Título: Pobreza no campo, desafio esquecido?
Autor: Garcia, Marcelo
Fonte: Correio Braziliense, 13/07/2009, Opinião, p. 13

Assistente social e presidente do Colegiado Nacional de Gestores Municipais de Assistência Social.

Como agir em relação à pobreza no campo? Esse debate estaria esquecido? A pobreza no campo é mais ácida do que a pobreza urbana, uma vez que as referências de serviços e programas são escassas e as informações oficiais são precárias ou inexistentes. Pobres e miseráveis do campo, lastimavelmente, estão marginalizados. Não foram incluídos na agenda nacional.

Quando se fala no meio rural, só o que se discute é a questão ambiental. Concordo que o assunto é de suma importância, mas penso que a mudança da nossa realidade social deveria, igualmente, ser compromisso de todos nós, incluindo os ecologistas de profissão e de carteirinha. É a partir dessa mudança que vamos construir alterações relevantes, inclusive na questão ambiental.

Atento ao debate sobre o meio ambiente, acredito que esse problema não deveria ser avaliado de forma isolada, como se estivesse divorciado das demais questões do país. A manutenção do divórcio é ruim, sobretudo para quem mais precisa da agenda de mudanças, ou seja, os pobres que vivem no campo e nas cidades.

Estamos em um país onde 23 milhões de pessoas vivem com fome, segundo dados da Organização das Nações Unidas, mas, infelizmente, tem ecologista que, a pretexto de defender o verde, está advogando a diminuição da produção de alimentos. Não podemos fazer esse tipo de campanha quando seria mais correto preservar a produção atual e, se possível, aumentar a oferta de arroz, feijão, carne e leite etc..
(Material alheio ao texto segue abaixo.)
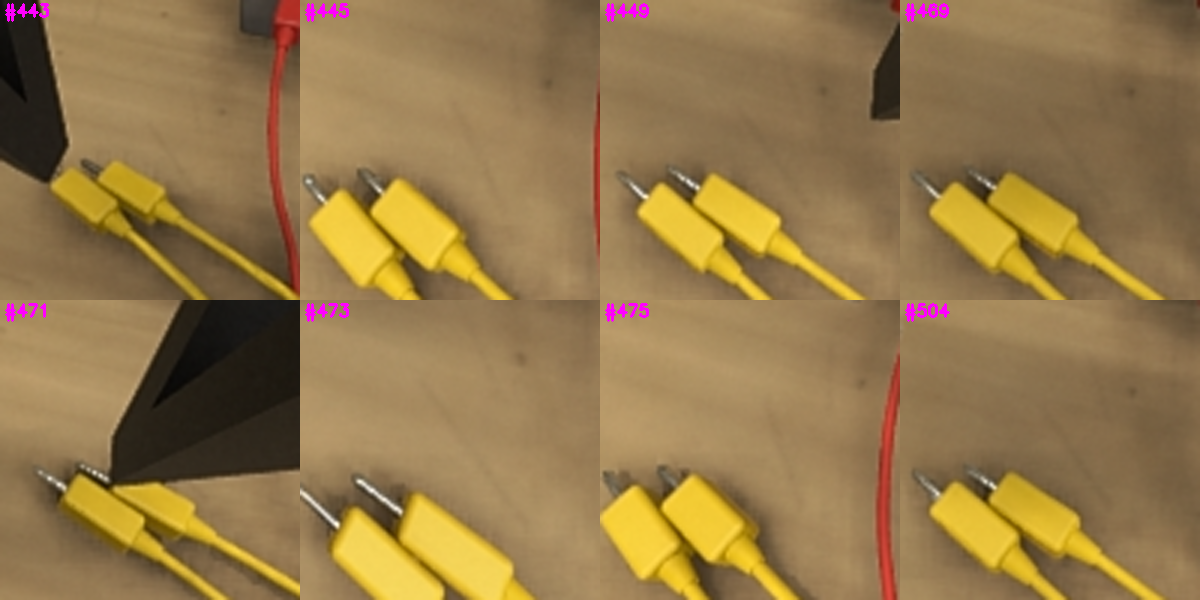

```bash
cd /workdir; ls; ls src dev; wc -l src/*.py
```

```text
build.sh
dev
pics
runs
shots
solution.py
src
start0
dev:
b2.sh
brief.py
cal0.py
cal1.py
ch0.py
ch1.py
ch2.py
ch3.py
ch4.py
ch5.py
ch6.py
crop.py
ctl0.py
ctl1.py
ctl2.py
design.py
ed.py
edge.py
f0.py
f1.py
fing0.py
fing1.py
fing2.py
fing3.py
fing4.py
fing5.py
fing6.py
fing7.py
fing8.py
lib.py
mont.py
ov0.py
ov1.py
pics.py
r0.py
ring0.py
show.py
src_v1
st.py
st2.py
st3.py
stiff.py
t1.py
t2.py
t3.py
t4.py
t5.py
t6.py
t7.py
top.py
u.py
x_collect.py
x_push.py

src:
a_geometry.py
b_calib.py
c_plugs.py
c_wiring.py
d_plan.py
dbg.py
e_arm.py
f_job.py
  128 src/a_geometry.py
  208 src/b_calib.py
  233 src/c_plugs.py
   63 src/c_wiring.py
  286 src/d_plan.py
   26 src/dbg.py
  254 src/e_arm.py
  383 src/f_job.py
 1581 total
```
A exclusão social no meio rural é relativamente desconhecida e pouco estudada por ser mais difusa e menos visível que nos centros urbanos. Os problemas, no entanto, são graves e urgentes. No campo somos confrontados por uma realidade dura, onde persiste a evolução negativa da oferta de serviços sociais adequados. Ao isolamento das pessoas soma-se ainda a ausência de locais de encontro e de vida social, a escassez de habitação, entre inúmeras outras carências.

Temos de ter razão e sensibilidade para mudar a realidade. Devemos fazer o que estiver ao nosso alcance ao menos para dar fim à fome e à falta de serviços sociais. Em um cenário de pobreza e de indigência sabemos que todos sofrem demais, mas que são especialmente vulneráveis as crianças, os mais velhos e os doentes. Precisamos dos programas sociais do governo e de um esforço suplementar de solidariedade de todos para amenizar o sofrimento dos que dependem do Estado e do dinheiro dos impostos que todos nós pagamos.

O ponto de partida tem de ser: vamos alimentar quem passa fome. Precisamos de objetivos, funções definidas dos órgãos públicos, responsabilidades, prazos e metas. Na minha avaliação, é urgente que assim seja. O trabalho das nossas instituições é essencial; precisamos das famílias; precisamos do voluntariado e precisamos, sobretudo, da responsabilidade social de cada um de nós.

Para amenizar e reduzir a fome seria importante, além de aumentar e baratear o preço dos alimentos, realizar o debate nacional sobre a questão da pobreza com o mesmo ânimo e a mesma empolgação que usamos para defender o meio ambiente. Precisamos de militantes antipobreza que tenham a mesma ousadia, a criatividade e a coragem dos defensores do meio ambiente.

Temos de defender os pobres e o fim da sua contingência desfavorável de vida, com a mesma força que defendemos matas, rios e florestas. E a leitura da realidade do campo é mais que necessária. Podemos diminuir a jornada de trabalho no campo? Podemos reduzir a produção de alimentos? Acredito que o Brasil precisa de uma agenda ambiental, mas acho que passou da hora, e faz tempo que passou, de termos uma agenda social que inclua o compromisso de superar a pobreza tanto no campo quanto na cidade.

Uma política social digna desse nome ¿ até por imperativo constitucional ¿ deve incluir todas as áreas do país, ou seja, atender os pobres onde eles estiverem. Para isso, é preciso articulação persistente e ágil, especialmente na saúde e na educação, cujas batalhas nunca serão ganhas sem a participação plena do Estado em todos os graus de ensino e de aprendizagem.

Até quando vamos seguir usando venda nos olhos para permanecer nessa cegueira em relação à pobreza na área rural? Qual é nossa maior urgência? Eu fico com os pobres. Não acredito em agenda verde que não se preocupe com as pessoas. Minha crença e meu trabalho se dirigem primeiro às pessoas. O mundo não seria mundo sem elas.